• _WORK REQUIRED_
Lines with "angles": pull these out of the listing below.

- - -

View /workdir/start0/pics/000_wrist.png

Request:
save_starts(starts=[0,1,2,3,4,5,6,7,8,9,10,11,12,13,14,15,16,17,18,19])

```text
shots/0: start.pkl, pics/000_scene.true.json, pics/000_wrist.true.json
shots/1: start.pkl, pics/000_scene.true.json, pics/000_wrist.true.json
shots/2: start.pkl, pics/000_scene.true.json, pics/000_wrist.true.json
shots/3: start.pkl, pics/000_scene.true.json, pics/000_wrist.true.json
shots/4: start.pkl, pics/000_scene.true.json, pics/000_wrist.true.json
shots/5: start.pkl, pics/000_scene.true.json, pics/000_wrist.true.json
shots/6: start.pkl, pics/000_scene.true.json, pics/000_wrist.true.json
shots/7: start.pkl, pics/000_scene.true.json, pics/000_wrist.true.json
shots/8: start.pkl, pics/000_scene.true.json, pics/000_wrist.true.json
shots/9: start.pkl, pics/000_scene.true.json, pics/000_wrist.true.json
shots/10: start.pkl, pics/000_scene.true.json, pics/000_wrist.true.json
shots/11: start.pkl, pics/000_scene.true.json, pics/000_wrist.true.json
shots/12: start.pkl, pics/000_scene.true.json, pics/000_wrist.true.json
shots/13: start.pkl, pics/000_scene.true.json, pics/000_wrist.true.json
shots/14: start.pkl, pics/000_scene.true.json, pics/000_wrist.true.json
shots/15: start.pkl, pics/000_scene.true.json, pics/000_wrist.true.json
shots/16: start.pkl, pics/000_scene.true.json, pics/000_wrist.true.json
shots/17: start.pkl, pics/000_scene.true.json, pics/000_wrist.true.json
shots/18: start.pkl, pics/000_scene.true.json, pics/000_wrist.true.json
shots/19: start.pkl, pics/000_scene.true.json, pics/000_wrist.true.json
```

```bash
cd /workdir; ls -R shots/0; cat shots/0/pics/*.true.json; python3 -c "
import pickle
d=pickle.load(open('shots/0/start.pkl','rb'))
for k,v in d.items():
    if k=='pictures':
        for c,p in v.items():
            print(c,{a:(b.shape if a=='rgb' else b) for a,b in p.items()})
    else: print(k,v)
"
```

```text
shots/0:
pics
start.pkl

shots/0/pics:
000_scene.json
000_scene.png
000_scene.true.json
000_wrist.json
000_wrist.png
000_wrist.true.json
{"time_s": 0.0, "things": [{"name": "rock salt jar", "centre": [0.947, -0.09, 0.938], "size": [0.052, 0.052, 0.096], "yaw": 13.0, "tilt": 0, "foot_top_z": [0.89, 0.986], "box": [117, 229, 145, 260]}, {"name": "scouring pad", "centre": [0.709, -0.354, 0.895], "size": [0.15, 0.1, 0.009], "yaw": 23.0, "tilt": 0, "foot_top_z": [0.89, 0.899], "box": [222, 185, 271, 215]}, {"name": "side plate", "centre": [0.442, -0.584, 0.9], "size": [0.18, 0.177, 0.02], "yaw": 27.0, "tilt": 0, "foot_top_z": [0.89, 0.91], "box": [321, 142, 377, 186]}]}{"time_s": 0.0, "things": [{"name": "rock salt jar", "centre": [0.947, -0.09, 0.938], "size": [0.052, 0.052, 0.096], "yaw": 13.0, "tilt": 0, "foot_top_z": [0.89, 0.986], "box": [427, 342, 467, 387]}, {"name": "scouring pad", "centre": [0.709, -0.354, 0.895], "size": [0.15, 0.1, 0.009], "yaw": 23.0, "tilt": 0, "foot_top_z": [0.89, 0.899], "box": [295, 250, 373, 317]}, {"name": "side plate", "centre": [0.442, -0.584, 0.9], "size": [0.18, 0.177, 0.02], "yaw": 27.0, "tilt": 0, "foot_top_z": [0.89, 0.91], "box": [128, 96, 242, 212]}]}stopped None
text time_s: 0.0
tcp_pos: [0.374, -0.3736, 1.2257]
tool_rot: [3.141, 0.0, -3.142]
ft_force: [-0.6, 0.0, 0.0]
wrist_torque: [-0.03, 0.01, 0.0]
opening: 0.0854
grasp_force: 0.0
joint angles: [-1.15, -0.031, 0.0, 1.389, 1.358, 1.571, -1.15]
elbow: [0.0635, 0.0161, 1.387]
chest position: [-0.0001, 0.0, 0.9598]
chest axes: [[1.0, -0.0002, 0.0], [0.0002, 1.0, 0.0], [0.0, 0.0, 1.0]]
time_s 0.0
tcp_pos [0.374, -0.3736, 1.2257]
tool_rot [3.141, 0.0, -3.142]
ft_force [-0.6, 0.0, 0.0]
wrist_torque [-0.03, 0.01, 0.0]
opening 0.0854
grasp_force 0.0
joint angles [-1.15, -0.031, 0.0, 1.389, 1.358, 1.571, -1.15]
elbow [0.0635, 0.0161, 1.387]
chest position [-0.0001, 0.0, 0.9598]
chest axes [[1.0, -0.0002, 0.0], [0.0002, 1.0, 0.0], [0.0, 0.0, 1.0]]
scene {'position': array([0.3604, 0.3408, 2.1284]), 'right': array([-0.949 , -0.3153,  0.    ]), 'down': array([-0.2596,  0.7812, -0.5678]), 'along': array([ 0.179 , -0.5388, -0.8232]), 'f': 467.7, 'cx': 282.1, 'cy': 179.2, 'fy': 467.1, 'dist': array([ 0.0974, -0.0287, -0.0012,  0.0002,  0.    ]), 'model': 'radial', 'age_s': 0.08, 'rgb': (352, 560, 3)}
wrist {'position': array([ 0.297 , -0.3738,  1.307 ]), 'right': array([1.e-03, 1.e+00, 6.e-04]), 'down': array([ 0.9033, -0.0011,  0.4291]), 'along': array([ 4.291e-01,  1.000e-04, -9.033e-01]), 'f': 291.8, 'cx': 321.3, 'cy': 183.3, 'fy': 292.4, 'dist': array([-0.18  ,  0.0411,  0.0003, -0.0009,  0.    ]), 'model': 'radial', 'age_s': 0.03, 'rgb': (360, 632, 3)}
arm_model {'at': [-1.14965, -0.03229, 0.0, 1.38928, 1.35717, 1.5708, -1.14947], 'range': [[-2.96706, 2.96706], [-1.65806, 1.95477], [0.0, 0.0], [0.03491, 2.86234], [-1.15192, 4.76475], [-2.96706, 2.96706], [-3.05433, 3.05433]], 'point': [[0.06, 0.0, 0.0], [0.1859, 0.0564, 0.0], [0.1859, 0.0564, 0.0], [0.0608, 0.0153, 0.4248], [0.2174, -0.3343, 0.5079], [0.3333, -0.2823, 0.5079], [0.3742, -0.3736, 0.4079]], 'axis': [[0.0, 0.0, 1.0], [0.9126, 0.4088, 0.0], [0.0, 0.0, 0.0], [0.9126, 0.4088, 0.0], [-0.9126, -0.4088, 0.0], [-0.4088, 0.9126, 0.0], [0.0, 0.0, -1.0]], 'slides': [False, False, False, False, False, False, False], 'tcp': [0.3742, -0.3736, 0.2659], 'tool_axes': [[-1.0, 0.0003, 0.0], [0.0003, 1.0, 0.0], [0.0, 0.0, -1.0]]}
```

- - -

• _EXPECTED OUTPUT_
joint angles: [-1.15, -0.031, 0.0, 1.389, 1.358, 1.571, -1.15]
joint angles [-1.15, -0.031, 0.0, 1.389, 1.358, 1.571, -1.15]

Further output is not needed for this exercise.